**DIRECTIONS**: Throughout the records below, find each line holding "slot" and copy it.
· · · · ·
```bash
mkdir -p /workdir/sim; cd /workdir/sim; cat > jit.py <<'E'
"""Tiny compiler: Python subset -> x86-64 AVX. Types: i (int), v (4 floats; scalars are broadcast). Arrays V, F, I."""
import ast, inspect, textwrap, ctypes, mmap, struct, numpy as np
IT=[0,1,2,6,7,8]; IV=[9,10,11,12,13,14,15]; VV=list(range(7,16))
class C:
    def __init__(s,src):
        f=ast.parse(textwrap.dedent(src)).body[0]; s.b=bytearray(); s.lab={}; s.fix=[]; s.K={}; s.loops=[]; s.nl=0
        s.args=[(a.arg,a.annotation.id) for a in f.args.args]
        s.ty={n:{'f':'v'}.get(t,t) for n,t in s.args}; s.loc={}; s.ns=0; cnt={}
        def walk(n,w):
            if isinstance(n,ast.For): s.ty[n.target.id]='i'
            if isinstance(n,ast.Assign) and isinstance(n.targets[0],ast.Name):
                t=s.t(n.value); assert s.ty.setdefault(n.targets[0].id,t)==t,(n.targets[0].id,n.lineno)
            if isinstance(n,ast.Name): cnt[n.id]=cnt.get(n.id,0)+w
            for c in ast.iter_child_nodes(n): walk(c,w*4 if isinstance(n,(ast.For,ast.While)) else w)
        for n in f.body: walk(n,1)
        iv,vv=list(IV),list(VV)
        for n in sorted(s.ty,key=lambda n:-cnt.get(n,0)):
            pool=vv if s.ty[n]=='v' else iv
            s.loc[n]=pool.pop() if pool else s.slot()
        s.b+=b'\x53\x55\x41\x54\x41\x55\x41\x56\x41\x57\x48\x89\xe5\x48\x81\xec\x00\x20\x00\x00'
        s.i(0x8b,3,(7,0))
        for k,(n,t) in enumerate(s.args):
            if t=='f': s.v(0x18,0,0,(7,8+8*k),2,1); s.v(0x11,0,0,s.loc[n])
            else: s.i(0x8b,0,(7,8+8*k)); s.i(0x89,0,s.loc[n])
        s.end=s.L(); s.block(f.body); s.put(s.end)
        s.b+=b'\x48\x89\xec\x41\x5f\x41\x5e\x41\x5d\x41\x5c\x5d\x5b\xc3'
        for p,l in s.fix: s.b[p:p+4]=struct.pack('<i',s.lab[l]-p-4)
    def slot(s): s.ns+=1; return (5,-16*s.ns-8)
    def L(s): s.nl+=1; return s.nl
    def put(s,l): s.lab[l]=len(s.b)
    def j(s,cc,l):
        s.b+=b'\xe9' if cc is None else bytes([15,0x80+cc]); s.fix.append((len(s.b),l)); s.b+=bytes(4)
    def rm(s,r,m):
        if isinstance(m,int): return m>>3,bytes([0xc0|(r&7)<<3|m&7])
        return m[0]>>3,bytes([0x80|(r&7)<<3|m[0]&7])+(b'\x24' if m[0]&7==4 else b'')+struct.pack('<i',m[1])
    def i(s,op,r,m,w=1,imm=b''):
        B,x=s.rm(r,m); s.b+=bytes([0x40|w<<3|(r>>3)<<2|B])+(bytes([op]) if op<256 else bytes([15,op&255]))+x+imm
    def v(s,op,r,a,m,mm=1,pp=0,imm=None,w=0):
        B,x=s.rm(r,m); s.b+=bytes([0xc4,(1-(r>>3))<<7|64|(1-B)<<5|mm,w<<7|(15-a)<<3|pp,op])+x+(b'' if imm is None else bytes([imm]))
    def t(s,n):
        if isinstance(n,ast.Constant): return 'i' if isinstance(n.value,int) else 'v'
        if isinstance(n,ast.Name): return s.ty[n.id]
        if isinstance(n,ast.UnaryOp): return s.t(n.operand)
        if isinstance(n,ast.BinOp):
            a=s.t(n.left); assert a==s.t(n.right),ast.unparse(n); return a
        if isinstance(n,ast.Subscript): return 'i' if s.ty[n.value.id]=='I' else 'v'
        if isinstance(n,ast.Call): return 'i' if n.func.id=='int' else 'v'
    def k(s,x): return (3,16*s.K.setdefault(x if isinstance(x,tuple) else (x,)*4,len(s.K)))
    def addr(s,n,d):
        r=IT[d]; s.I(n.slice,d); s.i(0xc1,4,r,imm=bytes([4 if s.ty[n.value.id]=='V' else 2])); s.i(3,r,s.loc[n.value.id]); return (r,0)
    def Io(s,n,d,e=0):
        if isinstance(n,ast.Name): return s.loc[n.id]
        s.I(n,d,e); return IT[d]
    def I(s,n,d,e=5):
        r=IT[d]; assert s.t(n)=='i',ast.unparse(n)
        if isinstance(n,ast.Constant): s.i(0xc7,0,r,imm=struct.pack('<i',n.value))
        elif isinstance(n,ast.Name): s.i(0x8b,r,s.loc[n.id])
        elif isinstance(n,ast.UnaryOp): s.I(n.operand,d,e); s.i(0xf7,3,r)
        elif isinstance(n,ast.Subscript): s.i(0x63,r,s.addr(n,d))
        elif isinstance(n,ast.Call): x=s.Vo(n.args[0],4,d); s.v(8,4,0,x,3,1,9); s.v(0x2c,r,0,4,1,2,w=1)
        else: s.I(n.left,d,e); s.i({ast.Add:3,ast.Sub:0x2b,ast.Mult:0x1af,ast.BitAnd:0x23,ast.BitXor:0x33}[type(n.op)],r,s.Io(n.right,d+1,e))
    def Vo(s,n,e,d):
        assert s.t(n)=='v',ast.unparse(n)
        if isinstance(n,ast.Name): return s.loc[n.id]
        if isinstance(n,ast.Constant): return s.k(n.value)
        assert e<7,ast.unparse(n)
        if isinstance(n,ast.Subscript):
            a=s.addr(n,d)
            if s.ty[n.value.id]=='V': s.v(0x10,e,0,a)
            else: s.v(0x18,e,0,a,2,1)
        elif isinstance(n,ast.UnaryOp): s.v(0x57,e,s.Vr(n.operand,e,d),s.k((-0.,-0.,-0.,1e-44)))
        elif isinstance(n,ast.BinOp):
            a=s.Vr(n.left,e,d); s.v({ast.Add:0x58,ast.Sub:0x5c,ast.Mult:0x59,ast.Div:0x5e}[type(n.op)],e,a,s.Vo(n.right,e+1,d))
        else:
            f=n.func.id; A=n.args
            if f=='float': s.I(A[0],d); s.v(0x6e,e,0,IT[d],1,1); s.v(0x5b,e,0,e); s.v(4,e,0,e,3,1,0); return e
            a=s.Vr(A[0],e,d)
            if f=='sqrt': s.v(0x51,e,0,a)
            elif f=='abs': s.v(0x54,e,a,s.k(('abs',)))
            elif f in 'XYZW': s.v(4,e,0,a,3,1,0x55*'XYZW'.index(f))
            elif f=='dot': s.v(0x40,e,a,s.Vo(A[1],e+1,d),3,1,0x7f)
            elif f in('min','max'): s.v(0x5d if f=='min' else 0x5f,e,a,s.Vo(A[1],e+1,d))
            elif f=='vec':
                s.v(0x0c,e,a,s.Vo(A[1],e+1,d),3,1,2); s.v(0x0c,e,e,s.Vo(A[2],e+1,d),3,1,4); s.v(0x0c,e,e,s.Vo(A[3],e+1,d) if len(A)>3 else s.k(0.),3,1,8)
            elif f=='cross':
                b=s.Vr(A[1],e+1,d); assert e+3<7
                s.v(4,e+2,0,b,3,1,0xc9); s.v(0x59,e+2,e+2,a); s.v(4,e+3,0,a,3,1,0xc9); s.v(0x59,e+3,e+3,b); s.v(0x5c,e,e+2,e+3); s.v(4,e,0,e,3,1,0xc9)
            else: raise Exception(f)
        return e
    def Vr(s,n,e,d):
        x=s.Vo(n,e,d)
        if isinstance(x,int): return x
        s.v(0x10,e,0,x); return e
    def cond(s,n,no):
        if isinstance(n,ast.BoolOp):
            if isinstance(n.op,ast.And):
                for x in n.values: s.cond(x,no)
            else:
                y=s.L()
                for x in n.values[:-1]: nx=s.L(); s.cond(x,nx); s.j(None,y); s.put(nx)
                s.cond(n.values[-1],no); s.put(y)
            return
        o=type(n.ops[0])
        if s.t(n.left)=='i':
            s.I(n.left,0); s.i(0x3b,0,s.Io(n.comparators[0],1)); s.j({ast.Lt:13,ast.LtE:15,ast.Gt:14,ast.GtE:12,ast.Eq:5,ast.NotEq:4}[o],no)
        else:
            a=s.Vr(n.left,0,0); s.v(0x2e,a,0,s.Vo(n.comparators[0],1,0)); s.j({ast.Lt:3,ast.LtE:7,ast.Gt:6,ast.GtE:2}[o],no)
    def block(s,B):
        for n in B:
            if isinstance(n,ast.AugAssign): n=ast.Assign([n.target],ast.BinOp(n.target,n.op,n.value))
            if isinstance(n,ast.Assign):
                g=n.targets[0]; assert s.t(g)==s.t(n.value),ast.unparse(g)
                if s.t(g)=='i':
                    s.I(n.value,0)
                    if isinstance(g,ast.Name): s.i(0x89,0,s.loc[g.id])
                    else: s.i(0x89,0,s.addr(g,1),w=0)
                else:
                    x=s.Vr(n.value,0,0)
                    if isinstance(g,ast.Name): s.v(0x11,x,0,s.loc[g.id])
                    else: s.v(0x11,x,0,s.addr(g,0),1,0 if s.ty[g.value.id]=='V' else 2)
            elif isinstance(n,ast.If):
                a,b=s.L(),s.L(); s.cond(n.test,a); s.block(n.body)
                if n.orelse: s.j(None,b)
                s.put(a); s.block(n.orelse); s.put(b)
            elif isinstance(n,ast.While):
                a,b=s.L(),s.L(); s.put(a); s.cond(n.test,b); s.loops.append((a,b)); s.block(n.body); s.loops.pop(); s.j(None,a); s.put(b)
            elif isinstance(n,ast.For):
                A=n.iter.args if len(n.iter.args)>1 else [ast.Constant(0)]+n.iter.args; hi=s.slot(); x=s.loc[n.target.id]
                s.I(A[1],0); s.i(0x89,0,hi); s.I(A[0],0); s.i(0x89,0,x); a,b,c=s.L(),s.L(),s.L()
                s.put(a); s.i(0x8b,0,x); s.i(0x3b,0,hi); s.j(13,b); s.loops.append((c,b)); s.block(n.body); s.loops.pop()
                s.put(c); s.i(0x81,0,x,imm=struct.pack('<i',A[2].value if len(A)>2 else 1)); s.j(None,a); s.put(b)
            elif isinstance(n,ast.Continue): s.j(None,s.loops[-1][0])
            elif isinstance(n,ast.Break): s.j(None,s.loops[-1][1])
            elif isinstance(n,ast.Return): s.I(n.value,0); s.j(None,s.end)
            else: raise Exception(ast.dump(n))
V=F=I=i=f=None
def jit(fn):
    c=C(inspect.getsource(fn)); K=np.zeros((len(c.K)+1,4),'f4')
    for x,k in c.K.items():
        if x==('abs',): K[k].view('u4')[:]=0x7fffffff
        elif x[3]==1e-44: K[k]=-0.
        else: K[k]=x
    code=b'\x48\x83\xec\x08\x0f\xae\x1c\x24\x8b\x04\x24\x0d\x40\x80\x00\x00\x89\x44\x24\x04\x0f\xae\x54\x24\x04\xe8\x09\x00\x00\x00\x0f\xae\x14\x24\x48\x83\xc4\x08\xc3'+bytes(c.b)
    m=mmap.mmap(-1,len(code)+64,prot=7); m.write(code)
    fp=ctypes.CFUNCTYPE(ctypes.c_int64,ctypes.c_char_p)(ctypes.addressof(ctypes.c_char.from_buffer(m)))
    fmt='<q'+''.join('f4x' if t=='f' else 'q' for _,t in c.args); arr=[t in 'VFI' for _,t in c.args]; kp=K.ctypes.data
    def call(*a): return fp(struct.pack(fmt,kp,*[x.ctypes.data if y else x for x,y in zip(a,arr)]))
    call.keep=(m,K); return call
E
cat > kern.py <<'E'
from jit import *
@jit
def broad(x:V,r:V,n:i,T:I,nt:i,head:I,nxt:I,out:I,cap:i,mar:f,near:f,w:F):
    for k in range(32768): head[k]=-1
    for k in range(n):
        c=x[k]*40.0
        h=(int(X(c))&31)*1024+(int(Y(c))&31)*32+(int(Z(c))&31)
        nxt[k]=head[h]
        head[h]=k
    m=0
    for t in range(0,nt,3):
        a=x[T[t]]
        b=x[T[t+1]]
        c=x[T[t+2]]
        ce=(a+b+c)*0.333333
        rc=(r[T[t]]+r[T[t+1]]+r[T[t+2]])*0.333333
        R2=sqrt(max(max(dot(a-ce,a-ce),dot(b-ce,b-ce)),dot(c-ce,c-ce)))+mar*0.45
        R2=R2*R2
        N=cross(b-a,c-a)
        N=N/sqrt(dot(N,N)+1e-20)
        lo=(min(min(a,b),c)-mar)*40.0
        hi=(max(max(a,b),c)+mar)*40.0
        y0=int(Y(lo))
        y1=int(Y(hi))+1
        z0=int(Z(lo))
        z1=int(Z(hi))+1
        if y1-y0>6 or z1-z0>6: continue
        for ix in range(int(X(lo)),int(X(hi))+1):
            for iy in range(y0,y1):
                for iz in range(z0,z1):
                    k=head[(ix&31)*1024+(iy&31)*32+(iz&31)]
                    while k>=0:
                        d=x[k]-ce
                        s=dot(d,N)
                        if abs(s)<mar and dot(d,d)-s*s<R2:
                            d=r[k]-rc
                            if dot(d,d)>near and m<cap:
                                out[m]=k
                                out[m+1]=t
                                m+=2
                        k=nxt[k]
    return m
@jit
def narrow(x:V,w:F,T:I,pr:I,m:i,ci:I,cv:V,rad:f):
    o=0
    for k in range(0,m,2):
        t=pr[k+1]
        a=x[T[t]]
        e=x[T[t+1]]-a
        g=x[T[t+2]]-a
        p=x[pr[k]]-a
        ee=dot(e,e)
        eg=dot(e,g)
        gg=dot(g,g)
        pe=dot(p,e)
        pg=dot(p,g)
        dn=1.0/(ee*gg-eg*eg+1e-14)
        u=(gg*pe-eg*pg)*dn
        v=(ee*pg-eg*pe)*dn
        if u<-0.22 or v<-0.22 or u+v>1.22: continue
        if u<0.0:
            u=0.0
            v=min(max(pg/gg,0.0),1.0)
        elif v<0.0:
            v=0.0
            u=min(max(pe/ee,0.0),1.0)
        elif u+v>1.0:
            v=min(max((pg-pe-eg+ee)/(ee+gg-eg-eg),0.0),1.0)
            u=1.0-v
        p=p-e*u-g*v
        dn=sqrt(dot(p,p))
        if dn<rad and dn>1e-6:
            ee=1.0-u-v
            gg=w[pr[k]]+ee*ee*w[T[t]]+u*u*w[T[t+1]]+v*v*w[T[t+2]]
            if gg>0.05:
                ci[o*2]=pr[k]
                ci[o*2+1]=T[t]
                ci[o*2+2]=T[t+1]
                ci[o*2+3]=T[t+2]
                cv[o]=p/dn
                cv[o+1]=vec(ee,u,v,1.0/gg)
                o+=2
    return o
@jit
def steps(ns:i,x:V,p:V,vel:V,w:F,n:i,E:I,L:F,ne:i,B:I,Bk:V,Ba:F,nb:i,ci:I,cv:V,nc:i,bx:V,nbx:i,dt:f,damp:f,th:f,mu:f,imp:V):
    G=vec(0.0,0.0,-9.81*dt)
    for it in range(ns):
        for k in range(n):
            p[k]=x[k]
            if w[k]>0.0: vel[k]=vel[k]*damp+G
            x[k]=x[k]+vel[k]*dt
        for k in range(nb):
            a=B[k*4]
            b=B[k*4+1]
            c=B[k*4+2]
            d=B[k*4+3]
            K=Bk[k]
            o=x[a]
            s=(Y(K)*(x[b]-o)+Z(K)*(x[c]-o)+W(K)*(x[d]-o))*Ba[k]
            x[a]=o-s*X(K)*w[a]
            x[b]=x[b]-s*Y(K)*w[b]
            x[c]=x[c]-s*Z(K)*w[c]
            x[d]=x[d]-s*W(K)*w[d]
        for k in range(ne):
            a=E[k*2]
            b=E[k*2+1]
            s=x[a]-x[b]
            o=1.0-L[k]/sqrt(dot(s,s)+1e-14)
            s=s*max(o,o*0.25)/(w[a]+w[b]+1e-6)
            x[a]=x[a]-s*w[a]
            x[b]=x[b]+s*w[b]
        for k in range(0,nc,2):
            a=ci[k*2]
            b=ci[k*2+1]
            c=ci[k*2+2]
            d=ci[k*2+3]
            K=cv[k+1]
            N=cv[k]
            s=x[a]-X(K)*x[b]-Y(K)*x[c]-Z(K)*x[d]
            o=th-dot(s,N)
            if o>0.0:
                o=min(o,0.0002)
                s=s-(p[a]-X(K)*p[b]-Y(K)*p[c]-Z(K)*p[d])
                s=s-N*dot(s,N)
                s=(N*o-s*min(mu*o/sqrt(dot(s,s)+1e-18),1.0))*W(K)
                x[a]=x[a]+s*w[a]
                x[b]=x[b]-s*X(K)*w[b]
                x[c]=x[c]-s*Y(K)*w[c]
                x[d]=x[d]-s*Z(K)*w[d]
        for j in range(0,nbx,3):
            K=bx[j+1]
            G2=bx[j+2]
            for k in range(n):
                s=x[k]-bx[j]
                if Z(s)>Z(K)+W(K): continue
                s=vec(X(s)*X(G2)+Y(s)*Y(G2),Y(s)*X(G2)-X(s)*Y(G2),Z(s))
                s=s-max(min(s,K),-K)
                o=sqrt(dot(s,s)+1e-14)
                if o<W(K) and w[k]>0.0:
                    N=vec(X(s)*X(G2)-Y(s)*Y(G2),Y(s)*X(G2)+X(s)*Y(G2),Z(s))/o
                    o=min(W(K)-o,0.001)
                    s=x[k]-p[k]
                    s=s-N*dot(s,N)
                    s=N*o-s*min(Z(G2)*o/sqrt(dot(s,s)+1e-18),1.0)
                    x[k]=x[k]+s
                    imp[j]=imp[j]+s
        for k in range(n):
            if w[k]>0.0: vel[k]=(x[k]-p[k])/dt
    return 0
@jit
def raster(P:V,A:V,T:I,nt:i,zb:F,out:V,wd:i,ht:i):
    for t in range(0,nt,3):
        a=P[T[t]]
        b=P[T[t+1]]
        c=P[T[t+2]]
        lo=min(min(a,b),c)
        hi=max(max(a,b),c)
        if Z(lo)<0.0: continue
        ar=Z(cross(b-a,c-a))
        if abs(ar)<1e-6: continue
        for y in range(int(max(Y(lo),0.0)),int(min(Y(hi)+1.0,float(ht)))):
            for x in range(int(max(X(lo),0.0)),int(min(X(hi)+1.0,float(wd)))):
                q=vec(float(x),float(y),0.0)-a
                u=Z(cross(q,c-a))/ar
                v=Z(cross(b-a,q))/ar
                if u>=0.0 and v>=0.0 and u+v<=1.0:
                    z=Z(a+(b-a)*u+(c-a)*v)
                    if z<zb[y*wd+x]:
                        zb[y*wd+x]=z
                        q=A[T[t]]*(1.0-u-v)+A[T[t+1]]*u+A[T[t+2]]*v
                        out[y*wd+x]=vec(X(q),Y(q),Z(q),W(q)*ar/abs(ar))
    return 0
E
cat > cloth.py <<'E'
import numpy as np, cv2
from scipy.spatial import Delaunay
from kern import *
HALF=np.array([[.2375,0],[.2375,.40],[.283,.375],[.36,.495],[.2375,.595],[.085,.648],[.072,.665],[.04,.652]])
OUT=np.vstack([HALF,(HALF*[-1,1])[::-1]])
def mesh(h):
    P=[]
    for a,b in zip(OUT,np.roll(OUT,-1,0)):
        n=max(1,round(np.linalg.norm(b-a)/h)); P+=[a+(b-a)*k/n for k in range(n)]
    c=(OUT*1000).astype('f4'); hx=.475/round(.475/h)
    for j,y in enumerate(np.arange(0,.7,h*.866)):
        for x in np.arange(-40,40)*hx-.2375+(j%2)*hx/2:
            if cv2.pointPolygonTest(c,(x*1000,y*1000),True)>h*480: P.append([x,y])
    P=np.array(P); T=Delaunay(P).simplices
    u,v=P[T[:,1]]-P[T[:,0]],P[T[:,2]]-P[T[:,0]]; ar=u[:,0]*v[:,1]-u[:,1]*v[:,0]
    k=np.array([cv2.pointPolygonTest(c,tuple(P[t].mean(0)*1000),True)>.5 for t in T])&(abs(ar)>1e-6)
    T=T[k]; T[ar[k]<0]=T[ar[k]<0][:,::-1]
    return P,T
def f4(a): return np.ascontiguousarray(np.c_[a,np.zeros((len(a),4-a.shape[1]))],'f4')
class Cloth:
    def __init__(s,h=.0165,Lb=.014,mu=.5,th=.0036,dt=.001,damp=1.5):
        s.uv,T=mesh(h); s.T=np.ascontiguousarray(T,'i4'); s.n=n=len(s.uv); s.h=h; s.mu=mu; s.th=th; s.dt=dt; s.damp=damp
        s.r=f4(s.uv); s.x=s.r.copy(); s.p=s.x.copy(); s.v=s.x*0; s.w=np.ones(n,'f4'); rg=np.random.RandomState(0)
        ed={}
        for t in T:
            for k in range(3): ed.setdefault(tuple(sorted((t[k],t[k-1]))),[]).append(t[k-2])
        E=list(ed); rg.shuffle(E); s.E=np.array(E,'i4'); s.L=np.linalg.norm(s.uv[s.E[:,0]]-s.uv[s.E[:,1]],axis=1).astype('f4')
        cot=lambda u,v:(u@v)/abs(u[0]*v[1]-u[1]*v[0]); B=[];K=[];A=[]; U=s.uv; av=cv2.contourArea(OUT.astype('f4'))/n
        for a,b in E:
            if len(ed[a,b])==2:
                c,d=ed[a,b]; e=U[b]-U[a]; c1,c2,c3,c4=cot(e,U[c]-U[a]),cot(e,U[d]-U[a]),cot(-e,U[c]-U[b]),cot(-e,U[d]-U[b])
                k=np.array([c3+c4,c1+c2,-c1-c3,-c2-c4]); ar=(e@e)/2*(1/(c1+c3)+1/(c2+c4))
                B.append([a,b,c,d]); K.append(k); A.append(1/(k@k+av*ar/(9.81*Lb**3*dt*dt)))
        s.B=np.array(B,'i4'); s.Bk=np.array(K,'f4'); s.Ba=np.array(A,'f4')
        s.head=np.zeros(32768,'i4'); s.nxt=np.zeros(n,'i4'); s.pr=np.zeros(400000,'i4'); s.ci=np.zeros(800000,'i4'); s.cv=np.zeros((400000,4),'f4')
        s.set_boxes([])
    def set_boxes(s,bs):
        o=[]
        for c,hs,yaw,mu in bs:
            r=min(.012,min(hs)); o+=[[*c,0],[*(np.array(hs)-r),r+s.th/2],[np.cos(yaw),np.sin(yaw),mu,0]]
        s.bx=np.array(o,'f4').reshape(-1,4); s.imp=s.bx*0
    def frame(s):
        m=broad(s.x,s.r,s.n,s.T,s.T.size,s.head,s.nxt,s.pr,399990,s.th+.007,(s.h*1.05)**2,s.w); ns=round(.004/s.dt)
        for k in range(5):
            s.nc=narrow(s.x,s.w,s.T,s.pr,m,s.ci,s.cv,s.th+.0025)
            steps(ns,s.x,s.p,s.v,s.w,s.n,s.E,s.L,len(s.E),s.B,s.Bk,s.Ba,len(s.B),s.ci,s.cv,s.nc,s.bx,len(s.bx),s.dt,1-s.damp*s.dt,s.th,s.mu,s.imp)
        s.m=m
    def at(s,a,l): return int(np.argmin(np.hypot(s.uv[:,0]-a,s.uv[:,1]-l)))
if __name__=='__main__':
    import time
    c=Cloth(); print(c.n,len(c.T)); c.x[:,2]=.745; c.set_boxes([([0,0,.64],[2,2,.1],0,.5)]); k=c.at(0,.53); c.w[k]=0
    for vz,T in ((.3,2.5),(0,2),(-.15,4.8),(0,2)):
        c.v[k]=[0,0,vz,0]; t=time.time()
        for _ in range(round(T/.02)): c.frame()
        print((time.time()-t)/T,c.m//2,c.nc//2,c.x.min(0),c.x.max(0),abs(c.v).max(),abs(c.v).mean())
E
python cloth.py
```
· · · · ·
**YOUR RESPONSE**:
            s.loc[n]=pool.pop() if pool else s.slot()
    def slot(s): s.ns+=1; return (5,-16*s.ns-8)
                A=n.iter.args if len(n.iter.args)>1 else [ast.Constant(0)]+n.iter.args; hi=s.slot(); x=s.loc[n.target.id]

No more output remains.